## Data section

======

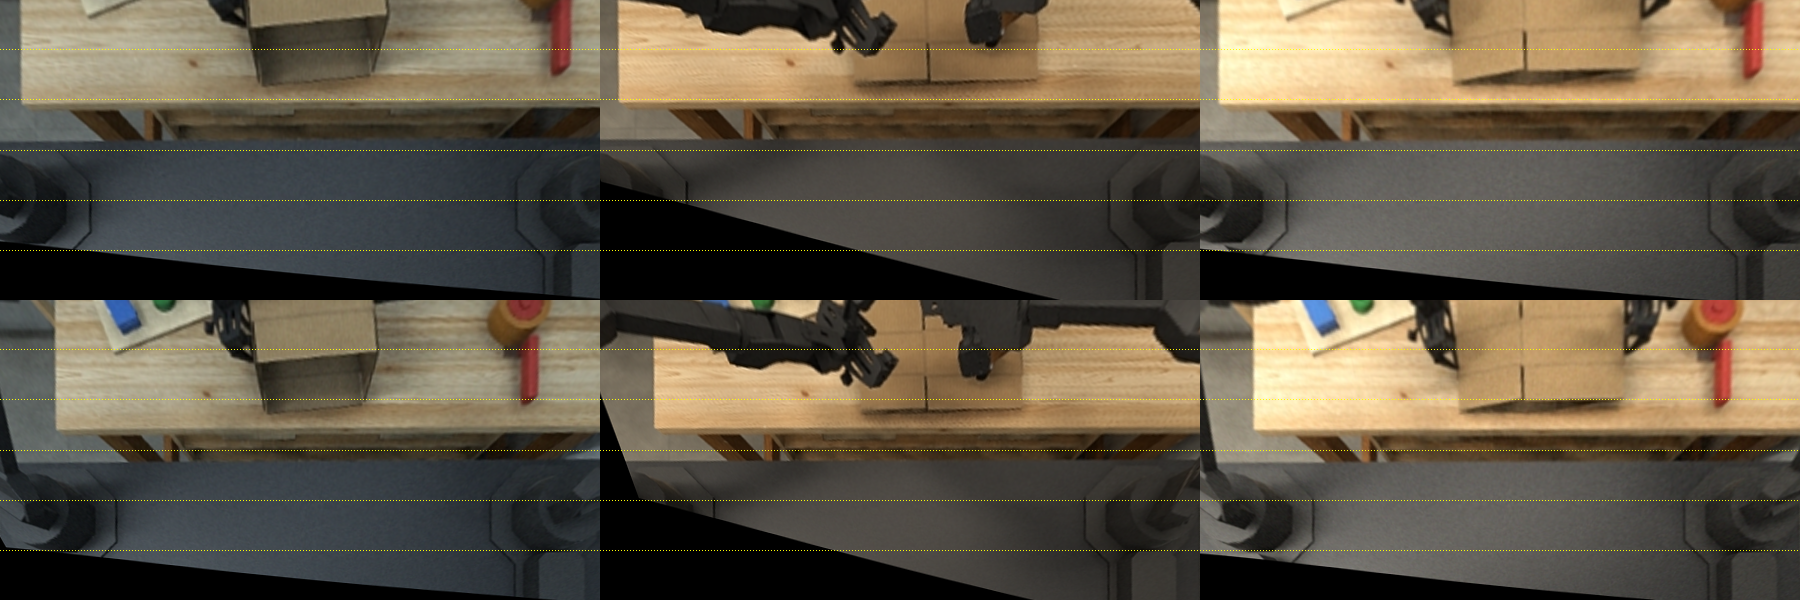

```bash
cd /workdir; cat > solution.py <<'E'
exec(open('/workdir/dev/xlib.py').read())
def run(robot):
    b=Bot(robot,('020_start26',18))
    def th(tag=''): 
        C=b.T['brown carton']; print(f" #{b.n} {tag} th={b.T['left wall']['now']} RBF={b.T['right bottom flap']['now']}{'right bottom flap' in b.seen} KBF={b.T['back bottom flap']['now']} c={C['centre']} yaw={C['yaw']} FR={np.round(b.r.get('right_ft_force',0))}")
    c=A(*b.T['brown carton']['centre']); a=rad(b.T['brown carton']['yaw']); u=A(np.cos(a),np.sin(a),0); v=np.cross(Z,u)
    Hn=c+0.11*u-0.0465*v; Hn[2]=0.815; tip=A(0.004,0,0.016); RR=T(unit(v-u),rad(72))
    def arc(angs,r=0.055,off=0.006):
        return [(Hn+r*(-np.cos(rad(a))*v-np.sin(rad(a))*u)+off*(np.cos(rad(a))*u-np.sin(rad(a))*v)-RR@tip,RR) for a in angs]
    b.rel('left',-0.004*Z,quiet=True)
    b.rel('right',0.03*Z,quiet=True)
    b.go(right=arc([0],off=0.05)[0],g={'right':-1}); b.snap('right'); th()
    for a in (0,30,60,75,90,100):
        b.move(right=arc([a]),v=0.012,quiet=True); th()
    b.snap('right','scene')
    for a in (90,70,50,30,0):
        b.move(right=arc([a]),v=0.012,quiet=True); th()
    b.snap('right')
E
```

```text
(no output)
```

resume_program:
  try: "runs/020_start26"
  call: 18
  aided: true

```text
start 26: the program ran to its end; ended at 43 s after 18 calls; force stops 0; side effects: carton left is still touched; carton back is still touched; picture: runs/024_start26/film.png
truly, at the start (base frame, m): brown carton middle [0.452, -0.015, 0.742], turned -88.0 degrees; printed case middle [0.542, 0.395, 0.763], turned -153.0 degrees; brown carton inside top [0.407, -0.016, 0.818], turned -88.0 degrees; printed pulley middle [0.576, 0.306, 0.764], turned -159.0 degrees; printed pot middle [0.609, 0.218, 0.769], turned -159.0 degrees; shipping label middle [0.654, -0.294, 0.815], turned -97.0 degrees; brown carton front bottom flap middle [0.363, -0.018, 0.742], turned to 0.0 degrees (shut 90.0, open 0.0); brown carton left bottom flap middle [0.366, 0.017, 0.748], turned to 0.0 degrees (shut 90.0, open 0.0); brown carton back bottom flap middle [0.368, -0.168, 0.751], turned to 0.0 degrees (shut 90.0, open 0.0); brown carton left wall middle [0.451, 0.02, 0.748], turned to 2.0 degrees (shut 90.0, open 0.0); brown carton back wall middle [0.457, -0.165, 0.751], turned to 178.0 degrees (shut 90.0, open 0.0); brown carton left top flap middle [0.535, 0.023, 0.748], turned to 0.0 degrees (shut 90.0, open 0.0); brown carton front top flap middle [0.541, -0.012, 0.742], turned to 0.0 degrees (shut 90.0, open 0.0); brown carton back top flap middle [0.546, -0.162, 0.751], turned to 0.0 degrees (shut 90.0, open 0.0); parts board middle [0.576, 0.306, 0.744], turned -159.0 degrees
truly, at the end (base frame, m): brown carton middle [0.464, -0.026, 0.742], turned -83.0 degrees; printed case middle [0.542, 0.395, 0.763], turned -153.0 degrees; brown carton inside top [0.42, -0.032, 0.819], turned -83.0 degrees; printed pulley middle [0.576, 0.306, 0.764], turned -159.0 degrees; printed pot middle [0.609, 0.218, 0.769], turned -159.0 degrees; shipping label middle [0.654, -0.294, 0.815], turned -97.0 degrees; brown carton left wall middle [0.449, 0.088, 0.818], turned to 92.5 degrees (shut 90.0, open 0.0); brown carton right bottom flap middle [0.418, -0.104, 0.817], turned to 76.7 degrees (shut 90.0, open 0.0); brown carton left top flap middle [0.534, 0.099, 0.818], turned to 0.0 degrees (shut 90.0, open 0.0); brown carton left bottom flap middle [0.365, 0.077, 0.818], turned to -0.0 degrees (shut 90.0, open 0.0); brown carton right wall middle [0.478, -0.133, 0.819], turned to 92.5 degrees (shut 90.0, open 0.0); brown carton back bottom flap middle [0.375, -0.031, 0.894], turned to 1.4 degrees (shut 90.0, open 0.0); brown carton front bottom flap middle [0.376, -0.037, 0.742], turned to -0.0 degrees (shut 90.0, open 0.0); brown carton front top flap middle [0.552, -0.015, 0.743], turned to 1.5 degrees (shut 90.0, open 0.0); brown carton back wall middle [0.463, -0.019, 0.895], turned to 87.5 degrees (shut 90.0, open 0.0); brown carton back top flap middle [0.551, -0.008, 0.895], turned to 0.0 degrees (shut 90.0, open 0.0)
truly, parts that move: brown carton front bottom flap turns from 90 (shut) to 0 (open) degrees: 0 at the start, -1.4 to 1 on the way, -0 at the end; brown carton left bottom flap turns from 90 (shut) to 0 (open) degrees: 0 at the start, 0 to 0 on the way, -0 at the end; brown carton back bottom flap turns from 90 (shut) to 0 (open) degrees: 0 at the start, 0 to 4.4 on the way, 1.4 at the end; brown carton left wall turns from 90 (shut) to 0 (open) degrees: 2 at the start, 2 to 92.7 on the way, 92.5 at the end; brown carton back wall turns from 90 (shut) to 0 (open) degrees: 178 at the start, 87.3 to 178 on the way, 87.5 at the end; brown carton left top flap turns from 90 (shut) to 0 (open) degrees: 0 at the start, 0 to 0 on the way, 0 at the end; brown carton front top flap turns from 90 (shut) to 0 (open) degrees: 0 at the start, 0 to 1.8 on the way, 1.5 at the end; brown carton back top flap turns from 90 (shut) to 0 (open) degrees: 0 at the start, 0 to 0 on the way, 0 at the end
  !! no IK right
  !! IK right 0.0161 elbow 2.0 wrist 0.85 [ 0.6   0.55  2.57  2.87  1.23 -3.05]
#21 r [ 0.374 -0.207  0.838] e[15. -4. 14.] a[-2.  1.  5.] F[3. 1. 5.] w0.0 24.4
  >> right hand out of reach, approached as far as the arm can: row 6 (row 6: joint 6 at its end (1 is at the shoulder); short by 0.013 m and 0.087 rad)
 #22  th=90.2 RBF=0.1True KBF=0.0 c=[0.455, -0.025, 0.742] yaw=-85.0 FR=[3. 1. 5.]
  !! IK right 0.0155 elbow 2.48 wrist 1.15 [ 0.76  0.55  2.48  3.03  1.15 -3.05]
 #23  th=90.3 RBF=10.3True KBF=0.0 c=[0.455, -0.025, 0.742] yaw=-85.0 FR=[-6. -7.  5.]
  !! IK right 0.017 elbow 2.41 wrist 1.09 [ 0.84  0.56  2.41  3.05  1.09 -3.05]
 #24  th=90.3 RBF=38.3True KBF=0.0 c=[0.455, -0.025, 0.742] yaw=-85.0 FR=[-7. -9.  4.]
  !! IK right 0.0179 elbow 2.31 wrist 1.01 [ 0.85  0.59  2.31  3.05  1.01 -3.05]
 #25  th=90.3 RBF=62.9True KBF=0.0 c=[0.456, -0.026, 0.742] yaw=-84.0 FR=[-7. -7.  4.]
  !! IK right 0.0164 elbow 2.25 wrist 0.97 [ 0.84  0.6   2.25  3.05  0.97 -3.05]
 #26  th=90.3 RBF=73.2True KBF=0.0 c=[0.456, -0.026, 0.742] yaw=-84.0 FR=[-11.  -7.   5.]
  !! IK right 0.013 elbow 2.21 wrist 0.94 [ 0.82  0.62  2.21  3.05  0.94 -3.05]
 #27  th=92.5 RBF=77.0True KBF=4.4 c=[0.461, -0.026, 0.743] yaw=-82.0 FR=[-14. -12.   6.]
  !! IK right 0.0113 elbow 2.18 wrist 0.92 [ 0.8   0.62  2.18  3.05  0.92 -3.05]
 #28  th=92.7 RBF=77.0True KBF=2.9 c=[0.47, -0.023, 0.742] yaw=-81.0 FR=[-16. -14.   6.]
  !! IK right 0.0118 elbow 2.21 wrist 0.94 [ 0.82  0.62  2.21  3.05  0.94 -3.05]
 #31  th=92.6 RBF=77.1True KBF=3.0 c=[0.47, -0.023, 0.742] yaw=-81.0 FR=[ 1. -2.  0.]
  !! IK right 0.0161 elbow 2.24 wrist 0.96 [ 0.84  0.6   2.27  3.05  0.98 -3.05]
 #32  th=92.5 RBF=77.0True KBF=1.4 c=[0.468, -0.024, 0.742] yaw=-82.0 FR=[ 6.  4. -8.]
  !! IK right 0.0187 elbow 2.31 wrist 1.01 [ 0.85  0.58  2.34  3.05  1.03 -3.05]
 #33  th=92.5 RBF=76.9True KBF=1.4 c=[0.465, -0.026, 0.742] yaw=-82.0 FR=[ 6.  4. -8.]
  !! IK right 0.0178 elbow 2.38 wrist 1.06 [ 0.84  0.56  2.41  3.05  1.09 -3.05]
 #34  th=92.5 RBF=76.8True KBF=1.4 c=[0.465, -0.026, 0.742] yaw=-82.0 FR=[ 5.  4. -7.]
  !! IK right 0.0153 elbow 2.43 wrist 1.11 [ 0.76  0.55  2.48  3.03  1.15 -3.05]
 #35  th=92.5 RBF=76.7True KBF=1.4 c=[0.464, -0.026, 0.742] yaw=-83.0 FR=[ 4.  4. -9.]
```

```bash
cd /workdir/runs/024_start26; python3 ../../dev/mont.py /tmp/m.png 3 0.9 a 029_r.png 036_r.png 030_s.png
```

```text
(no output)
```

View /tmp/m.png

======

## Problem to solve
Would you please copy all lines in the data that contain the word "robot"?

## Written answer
def run(robot):
    b=Bot(robot,('020_start26',18))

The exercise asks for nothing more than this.